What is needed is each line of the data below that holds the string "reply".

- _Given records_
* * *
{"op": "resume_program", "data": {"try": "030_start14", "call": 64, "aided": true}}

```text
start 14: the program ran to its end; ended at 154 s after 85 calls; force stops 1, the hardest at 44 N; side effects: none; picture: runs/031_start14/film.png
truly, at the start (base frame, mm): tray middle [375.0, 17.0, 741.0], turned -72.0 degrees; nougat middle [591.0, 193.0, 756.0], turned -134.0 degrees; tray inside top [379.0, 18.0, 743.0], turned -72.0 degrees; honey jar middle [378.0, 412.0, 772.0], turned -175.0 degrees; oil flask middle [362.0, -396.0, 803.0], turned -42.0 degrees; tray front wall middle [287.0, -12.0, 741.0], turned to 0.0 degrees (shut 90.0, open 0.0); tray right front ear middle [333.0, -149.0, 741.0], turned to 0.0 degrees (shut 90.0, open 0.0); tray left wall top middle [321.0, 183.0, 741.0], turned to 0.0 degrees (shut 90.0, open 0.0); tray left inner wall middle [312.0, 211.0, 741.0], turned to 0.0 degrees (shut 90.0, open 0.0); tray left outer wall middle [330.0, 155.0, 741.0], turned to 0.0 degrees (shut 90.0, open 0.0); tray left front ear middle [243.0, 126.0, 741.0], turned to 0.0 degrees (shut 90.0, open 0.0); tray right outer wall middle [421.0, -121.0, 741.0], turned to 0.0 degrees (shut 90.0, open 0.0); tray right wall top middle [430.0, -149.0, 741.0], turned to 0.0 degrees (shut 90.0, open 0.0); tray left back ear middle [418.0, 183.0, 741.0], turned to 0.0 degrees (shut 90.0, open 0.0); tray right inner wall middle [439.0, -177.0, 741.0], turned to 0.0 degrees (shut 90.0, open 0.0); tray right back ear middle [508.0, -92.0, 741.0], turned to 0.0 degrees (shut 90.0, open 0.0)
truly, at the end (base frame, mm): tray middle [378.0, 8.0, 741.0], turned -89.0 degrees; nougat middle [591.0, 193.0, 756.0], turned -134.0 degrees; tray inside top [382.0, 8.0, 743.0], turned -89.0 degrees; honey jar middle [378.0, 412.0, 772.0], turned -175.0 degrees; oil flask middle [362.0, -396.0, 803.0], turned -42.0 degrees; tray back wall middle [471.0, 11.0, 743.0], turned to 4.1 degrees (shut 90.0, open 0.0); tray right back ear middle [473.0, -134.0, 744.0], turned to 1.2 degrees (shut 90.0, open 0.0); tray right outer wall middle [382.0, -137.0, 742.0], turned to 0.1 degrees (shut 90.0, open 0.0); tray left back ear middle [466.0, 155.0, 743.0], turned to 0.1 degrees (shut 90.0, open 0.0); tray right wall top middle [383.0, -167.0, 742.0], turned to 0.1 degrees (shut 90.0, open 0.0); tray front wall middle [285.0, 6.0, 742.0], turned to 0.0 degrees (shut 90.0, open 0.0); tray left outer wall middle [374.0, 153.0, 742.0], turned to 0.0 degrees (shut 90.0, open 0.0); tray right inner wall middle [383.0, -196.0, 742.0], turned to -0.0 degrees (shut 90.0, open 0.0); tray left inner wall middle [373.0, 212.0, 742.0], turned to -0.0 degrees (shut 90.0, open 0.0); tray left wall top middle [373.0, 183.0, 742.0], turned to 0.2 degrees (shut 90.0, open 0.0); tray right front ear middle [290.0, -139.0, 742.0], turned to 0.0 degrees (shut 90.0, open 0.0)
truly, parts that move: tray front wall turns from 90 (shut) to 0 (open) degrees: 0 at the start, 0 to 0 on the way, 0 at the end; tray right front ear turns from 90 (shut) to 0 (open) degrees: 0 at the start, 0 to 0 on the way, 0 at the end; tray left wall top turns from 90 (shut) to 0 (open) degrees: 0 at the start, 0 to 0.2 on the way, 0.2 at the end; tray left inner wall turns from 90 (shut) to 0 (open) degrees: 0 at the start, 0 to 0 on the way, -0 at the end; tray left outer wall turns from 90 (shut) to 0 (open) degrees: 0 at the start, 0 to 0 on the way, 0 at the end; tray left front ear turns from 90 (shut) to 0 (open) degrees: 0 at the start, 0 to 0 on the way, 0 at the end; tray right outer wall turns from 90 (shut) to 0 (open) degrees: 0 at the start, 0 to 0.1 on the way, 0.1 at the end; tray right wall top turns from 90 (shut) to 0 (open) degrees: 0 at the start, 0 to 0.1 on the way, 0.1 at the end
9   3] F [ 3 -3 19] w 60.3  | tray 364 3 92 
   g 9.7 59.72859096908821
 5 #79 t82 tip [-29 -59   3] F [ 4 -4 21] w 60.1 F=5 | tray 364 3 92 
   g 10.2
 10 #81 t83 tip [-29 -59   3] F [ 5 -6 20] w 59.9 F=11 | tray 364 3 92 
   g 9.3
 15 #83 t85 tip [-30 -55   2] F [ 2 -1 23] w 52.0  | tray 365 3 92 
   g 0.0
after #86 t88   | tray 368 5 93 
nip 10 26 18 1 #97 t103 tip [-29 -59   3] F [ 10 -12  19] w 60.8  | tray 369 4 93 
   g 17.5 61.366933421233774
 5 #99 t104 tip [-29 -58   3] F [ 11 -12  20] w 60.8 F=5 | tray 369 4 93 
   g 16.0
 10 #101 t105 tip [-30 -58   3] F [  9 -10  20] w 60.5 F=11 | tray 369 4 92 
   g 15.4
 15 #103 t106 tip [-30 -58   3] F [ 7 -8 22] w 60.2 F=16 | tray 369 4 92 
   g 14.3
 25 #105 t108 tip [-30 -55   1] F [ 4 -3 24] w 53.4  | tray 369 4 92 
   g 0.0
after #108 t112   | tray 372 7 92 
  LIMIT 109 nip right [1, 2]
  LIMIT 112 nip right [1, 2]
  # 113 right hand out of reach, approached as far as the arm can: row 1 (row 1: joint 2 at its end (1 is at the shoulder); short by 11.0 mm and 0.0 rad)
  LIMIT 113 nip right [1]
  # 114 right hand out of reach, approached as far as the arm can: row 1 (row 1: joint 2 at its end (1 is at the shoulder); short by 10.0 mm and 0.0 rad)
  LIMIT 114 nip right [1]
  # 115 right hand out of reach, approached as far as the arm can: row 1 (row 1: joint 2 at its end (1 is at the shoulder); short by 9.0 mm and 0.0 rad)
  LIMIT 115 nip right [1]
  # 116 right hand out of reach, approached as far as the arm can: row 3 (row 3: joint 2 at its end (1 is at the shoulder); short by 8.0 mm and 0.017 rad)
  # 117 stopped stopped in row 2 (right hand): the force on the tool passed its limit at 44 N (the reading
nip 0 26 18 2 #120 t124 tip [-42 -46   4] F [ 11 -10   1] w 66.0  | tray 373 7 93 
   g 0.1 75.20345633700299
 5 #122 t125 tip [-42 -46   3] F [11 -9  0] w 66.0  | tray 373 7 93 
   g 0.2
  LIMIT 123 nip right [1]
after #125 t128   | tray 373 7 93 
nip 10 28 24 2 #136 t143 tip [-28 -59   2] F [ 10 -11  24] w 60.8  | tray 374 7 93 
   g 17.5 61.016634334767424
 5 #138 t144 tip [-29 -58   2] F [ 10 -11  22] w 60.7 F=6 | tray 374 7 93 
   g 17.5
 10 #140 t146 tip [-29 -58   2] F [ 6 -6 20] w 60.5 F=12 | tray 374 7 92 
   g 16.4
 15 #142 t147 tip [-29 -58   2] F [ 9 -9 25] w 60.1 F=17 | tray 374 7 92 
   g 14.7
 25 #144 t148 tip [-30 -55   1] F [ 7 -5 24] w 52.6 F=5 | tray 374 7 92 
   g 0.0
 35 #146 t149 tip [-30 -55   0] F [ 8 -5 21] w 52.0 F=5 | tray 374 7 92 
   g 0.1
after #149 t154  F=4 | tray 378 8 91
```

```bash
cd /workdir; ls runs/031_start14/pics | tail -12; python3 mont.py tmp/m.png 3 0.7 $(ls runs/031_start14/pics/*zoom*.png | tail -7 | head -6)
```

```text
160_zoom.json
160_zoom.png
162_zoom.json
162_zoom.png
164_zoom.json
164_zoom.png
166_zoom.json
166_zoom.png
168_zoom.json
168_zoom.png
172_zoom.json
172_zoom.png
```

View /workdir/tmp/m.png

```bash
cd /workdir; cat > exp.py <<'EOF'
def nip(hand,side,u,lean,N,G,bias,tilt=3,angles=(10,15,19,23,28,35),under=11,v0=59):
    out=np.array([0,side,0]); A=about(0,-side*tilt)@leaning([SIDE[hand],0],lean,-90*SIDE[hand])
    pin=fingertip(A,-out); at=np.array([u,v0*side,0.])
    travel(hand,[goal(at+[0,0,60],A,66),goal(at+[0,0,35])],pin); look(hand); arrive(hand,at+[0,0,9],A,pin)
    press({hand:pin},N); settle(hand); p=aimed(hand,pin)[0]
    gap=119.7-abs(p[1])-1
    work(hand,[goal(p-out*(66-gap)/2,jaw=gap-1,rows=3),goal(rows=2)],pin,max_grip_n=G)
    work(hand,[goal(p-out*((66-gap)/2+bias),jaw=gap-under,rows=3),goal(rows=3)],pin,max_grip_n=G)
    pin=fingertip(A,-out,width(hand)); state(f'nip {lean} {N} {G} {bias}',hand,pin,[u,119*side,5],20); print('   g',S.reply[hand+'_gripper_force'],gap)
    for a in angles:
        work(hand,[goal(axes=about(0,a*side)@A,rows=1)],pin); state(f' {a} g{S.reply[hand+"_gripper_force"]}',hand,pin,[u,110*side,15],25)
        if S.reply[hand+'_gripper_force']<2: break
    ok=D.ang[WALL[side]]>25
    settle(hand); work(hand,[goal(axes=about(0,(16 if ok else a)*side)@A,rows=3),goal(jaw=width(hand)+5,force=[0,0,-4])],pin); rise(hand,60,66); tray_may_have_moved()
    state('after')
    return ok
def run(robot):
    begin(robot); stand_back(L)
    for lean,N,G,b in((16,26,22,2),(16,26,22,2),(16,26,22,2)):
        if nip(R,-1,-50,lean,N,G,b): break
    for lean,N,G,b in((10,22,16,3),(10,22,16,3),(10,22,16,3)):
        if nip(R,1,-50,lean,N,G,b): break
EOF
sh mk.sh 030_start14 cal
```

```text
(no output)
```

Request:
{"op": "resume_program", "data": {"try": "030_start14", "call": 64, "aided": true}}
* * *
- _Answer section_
    pin=fingertip(A,-out,width(hand)); state(f'nip {lean} {N} {G} {bias}',hand,pin,[u,119*side,5],20); print('   g',S.reply[hand+'_gripper_force'],gap)
        work(hand,[goal(axes=about(0,a*side)@A,rows=1)],pin); state(f' {a} g{S.reply[hand+"_gripper_force"]}',hand,pin,[u,110*side,15],25)
        if S.reply[hand+'_gripper_force']<2: break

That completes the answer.